Después se reunió con miles de personas de los Focolares. Su presidenta saludó al Papa en nombre de todos y recordó que esta ciudadela fue fundada por Chiara Lubich para difundir la espiritualidad de la comunión y la fraternidad. 

MARIA VOCE
Presidenta del Movimiento de los Focolares
“Santo Padre, tenemos una meta alta, queremos 'apuntar alto', como usted nos pidió hace 4 años. Nos gustaría poder decir a todos: 'Venid y ved'. Que el amor recíproco sea la ley de la convivencia significa experimentar la alegría del Evangelio y sentirse protagonistas de una nueva página de la historia”.

El Papa escuchó con interés las preguntas de algunos de sus habitantes. Le contaron por ejemplo que cada día renuevan su compromiso de vivir en esta ciudad el mandamiento del amor: “Amar a los demás como a uno mismo”. Y le preguntaron sobre cómo mantener viva esta espiritualidad en medio a los desafíos del mundo actual. 

FRANCISCO
“También en las relaciones dentro de la comunidad hay que ser siempre sinceros, abiertos, francos, sin miedo ni pereza ni hipocresía. No, abiertos. Sin apartarse para sembrar discordia y murmurar, sino esforzándose por vivir como discípulos sinceros y valientes en el amor y la verdad.
Y luego otra palabra 'hypomoné', que podemos traducir como comprender, soportar, permanecer y aprender a vivir las situaciones difíciles que la vida nos presenta”.

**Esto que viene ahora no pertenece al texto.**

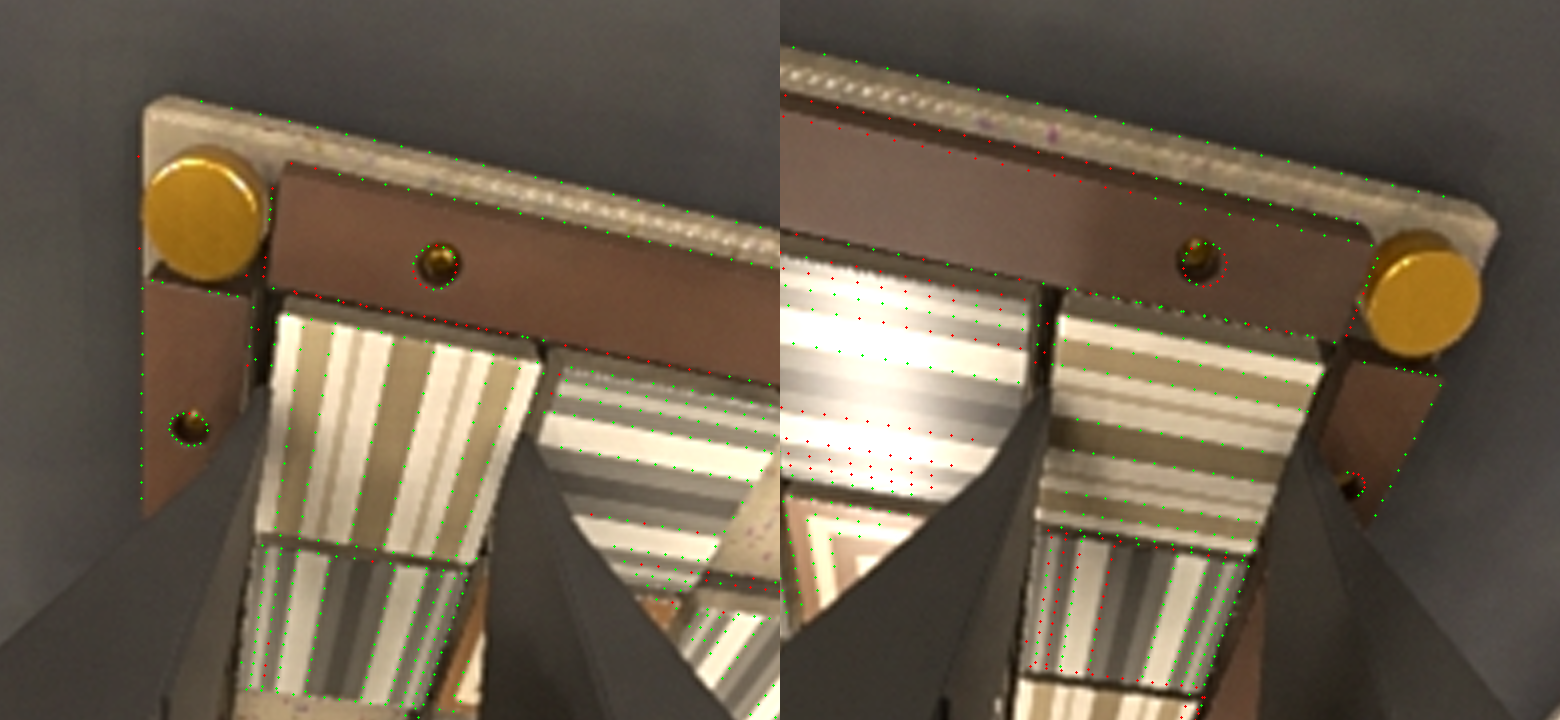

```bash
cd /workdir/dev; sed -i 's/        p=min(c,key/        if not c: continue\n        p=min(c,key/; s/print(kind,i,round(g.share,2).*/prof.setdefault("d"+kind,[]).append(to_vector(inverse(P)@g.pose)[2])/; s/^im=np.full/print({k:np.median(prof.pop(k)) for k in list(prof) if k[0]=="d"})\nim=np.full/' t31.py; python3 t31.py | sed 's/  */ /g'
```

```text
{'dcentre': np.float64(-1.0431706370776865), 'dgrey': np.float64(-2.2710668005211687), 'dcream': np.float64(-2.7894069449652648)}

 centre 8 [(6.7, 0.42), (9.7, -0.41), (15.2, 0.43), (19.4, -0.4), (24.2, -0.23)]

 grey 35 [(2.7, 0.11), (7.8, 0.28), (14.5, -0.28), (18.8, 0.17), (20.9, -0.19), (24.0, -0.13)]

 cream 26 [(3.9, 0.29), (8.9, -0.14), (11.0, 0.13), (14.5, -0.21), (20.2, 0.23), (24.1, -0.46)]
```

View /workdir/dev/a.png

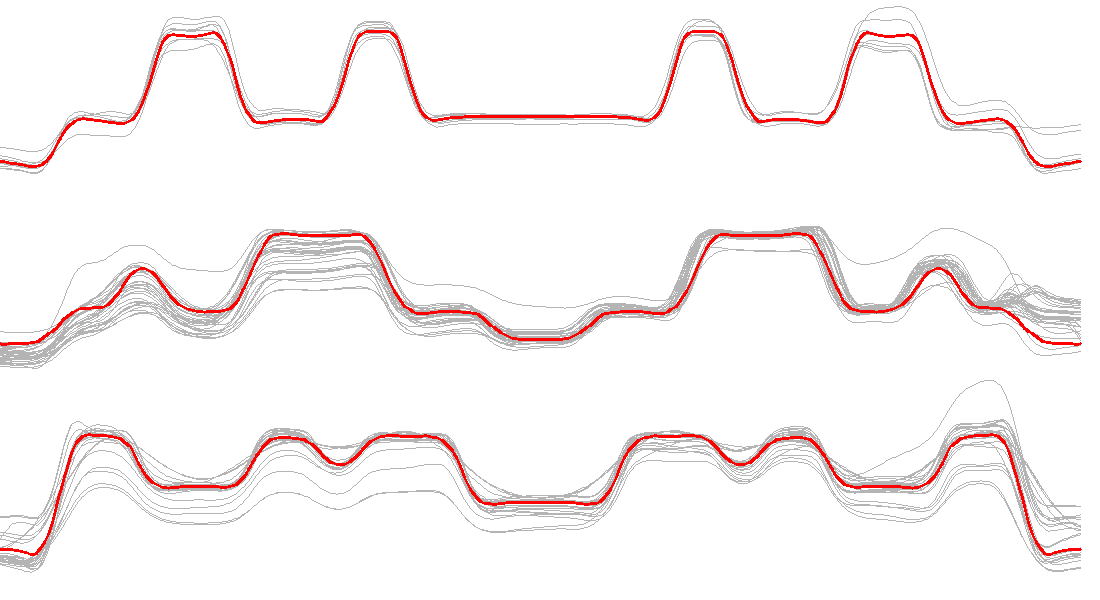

El Papa recordó que Chiara Lubich sintió el impulso de iniciar lugares como Loppiano al mirar una abadía con su iglesia, su biblioteca, sus campos, y en la que Dios y la Eucaristía estaban en el corazón del día a día. Fue un modo moderno de iniciar una “Ciudad Nueva” en el espíritu del Evangelio. 

FRANCISCO
“Una familia en la que todos se reconocen hijos e hijas del único Padre, comprometidos a vivir entre ellos y con todos el mandamiento del amor mutuo. No para quedarse tranquilos fuera del mundo, sino para salir, para encontrar, para cuidar, para lanzar a manos llenas la levadura del Evangelio en la sociedad, especialmente donde es más necesaria, donde la alegría del Evangelio es esperada e invocada: en la pobreza, en el sufrimiento, en la prueba, en la investigación, en la duda”.

Francisco les recordó que sembrar unidad no es sembrar “uniformidad”. Y les pidió que construyan este lugar con tenacidad, serenidad, optimismo, imaginación y humorismo, que es el comportamiento humano más parecido a la gracia de Dios. 

Después de su discurso, entregaron al Papa muchos regalos. Este niño le llevó un balón de fútbol autografiado e incluso un cubo de rubik. Estos monjes budistas estaban muy contentos y le regalaron un manto y un libro. 

Antes de marcharse, el Papa firmó el pacto que han hecho todos los habitantes de este lugar para comprometerse a que sea una ciudad de fraternidad. 

Después, se detuvo con los ancianos, los enfermos y personas con discapacidad. También estuvo con los niños, especialmente con este. 

Y mientras los chicos y chicas de los grupos “Gen Rosso” y “Gen Verde” cantaban sus canciones, el Papa abordó el helicóptero y concluyó una breve pero intensa visita.